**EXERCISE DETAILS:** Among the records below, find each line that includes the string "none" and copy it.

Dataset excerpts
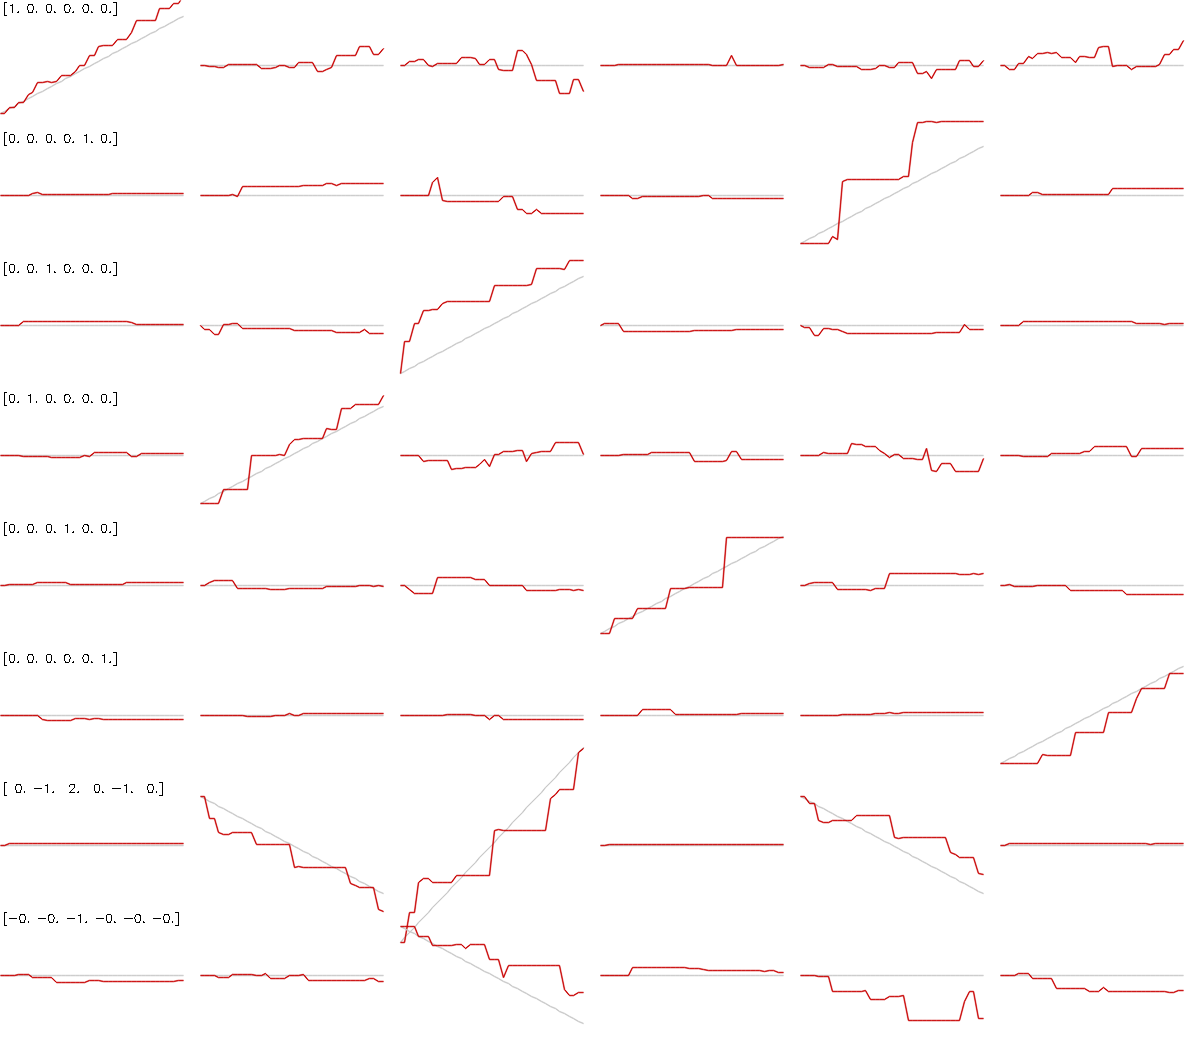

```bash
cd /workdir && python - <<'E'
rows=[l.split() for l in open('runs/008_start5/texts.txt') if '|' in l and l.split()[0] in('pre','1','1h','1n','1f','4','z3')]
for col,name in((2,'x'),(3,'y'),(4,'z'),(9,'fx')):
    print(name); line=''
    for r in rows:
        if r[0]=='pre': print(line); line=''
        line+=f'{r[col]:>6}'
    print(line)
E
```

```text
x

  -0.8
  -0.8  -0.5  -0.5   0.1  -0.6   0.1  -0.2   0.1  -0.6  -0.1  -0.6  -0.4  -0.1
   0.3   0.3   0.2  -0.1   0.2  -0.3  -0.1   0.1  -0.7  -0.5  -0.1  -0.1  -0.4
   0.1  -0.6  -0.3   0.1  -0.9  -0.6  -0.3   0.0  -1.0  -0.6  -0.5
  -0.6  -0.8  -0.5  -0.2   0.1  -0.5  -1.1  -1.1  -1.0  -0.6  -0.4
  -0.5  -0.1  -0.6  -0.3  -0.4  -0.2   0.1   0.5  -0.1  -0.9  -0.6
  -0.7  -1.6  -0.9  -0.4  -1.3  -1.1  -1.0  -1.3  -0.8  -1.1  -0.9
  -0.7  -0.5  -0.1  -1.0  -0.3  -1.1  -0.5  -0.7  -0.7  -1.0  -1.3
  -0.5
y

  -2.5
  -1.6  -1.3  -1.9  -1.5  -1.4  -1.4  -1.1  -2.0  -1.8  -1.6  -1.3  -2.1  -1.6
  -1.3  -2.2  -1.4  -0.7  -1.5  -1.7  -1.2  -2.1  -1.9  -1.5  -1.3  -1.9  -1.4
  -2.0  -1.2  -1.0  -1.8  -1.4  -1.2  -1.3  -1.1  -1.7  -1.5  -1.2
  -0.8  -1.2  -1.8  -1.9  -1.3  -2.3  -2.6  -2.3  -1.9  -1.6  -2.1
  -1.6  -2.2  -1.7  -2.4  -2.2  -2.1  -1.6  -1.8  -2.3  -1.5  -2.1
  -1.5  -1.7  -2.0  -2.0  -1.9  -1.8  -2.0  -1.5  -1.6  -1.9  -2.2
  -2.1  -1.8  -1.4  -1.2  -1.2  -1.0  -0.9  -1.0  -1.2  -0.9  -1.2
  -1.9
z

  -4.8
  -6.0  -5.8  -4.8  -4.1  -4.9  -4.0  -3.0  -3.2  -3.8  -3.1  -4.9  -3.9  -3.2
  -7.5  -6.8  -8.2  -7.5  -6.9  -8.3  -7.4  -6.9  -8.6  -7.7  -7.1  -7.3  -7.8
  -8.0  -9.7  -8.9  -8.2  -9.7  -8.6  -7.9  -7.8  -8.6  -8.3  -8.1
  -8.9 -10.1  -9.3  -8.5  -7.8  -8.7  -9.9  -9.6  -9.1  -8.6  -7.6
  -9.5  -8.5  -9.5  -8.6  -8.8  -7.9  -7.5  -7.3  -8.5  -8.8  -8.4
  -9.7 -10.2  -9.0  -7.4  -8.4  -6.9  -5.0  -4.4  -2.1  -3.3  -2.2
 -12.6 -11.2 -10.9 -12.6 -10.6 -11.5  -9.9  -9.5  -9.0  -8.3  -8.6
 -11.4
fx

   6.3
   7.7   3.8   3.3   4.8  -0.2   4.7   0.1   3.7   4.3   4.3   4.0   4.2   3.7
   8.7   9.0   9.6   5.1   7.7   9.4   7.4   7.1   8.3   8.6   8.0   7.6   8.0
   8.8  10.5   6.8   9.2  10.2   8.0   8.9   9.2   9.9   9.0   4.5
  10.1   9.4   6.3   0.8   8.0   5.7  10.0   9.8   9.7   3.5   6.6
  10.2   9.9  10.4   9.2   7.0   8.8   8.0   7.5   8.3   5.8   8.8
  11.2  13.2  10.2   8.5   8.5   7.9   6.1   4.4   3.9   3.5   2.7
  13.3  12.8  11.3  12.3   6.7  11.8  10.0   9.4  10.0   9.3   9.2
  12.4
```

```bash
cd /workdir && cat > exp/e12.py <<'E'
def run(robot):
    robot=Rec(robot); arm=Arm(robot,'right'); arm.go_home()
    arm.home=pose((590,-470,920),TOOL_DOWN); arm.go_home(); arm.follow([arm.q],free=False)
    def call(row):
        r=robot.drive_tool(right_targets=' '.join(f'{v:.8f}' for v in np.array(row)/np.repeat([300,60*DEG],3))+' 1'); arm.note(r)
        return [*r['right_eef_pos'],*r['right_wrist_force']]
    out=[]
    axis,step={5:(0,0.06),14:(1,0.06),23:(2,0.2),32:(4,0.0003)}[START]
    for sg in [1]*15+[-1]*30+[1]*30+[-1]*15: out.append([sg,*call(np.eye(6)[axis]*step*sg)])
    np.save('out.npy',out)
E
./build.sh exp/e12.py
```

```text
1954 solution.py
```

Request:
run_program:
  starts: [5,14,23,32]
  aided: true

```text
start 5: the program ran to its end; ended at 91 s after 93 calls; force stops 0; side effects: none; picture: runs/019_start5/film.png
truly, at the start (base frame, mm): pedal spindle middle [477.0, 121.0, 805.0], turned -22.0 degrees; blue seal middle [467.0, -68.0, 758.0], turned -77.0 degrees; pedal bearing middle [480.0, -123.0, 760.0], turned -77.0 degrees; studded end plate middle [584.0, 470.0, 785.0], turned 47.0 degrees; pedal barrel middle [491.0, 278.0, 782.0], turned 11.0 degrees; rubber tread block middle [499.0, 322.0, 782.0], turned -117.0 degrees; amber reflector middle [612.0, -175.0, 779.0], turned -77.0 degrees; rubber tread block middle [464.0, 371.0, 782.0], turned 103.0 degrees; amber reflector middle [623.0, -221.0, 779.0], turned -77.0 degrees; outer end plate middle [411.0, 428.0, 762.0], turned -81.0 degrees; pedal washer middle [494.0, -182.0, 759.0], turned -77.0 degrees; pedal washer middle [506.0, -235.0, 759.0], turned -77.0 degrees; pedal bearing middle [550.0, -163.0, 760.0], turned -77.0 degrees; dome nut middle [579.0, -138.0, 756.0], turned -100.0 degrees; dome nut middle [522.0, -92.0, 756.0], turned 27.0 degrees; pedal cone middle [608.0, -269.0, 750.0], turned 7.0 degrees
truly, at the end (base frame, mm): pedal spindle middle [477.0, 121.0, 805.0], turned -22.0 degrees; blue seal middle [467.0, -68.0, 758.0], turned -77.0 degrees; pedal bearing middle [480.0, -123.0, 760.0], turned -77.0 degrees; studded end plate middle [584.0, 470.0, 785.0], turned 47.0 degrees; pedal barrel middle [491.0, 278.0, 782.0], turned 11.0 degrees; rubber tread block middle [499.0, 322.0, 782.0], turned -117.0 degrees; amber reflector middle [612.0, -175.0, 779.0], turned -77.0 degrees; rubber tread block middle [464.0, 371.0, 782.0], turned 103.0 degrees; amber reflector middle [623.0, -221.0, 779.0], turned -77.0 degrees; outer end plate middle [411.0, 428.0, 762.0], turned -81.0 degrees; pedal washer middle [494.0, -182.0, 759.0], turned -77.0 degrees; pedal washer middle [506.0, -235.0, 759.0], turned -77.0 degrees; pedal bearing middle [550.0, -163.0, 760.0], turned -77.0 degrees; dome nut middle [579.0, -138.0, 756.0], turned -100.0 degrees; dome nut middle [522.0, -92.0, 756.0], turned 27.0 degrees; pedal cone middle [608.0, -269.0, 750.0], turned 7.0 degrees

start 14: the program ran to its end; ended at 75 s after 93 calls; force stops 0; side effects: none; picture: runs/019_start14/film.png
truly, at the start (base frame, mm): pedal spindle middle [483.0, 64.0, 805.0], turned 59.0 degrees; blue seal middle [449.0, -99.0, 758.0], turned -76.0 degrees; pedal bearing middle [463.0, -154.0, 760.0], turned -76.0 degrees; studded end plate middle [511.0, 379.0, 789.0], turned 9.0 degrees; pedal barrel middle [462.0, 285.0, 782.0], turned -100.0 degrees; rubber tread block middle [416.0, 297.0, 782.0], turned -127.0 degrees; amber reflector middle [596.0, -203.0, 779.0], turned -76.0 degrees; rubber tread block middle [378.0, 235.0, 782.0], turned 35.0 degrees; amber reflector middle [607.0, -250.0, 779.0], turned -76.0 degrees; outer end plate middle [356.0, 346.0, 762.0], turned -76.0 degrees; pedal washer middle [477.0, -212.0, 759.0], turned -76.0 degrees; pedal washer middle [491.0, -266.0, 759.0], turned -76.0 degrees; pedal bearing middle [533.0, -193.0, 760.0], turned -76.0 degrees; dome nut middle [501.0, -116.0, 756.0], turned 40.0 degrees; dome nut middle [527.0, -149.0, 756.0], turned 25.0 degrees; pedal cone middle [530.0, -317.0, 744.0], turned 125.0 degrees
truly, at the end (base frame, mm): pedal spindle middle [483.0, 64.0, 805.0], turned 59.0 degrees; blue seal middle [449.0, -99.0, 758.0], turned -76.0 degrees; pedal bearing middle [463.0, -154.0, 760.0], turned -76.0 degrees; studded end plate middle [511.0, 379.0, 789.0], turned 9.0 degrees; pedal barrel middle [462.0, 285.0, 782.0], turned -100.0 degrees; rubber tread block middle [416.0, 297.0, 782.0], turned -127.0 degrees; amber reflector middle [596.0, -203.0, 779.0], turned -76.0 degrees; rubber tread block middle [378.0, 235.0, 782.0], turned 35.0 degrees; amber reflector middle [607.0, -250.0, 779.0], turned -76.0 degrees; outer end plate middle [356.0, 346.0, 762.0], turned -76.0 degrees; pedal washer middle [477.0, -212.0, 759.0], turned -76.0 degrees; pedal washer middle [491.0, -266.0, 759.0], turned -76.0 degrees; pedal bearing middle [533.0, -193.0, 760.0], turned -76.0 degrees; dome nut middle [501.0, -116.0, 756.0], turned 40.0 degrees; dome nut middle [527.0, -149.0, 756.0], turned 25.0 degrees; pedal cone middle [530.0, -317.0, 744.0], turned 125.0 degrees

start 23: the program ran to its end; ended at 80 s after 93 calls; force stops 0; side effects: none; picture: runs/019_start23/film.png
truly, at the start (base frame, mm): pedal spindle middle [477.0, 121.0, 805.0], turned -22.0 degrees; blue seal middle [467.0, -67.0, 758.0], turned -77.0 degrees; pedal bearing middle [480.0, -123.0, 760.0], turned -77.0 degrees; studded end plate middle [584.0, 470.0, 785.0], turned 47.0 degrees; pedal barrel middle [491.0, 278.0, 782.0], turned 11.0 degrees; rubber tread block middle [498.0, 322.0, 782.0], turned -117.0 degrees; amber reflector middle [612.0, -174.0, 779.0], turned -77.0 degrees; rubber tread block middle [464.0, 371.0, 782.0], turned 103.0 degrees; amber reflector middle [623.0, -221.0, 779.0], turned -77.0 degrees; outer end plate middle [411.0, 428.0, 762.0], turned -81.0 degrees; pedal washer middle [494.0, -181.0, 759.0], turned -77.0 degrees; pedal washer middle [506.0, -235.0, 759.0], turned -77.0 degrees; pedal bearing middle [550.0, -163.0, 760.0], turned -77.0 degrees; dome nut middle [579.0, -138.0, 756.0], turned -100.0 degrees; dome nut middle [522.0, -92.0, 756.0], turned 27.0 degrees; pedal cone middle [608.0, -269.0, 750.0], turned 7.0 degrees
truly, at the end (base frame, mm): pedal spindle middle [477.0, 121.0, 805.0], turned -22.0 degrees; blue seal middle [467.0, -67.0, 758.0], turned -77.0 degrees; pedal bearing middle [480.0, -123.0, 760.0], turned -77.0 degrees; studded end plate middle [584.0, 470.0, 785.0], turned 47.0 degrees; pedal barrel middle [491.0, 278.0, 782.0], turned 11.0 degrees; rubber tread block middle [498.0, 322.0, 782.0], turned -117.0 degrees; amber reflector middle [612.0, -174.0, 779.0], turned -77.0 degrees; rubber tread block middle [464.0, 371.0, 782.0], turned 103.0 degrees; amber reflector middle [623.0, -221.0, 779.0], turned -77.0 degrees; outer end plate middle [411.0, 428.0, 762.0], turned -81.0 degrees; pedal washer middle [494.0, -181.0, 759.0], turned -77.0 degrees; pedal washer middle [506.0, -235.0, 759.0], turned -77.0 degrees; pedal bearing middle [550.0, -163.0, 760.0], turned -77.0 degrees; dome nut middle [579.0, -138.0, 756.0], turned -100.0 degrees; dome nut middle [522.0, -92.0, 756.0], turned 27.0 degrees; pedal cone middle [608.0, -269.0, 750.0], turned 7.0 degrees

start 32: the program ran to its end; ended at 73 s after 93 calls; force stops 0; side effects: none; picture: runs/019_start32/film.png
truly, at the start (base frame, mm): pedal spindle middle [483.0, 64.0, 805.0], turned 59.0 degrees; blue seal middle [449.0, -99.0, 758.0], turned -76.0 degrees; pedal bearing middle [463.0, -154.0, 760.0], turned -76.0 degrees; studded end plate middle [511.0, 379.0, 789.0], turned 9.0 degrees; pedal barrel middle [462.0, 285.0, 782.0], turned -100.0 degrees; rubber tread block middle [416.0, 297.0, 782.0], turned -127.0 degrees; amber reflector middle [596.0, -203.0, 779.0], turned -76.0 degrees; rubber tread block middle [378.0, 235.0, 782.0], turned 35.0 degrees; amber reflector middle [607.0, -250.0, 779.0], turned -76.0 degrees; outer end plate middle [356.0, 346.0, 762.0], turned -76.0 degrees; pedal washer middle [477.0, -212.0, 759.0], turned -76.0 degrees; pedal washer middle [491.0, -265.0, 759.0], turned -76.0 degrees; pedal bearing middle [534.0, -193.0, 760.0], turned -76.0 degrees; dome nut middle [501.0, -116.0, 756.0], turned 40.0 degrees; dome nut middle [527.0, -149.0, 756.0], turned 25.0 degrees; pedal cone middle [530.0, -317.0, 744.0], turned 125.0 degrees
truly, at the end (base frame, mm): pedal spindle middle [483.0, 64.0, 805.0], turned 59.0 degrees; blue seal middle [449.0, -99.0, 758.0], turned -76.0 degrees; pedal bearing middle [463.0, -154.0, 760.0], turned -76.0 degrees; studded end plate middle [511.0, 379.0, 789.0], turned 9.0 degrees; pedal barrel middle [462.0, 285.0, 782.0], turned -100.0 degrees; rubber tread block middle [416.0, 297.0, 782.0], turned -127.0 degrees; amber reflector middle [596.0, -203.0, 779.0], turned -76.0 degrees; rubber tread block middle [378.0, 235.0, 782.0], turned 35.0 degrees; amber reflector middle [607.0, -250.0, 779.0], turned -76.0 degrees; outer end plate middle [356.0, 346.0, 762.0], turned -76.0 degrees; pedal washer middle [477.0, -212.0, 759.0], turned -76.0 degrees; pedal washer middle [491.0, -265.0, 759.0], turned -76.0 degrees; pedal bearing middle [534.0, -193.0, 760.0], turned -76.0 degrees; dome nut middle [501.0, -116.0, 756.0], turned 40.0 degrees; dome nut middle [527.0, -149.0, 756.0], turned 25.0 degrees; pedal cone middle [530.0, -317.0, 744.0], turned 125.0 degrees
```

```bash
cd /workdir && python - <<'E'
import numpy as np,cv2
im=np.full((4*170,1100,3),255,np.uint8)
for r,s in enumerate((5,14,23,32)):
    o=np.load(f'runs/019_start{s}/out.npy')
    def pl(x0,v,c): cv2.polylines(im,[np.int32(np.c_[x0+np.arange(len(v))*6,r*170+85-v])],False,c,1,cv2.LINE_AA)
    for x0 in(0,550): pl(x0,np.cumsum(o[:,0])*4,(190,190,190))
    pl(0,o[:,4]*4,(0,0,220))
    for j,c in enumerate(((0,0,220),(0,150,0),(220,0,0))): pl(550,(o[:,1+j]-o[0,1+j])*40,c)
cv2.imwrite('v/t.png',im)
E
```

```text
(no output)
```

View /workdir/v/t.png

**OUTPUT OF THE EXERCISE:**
start 5: the program ran to its end; ended at 91 s after 93 calls; force stops 0; side effects: none; picture: runs/019_start5/film.png
start 14: the program ran to its end; ended at 75 s after 93 calls; force stops 0; side effects: none; picture: runs/019_start14/film.png
start 23: the program ran to its end; ended at 80 s after 93 calls; force stops 0; side effects: none; picture: runs/019_start23/film.png
start 32: the program ran to its end; ended at 73 s after 93 calls; force stops 0; side effects: none; picture: runs/019_start32/film.png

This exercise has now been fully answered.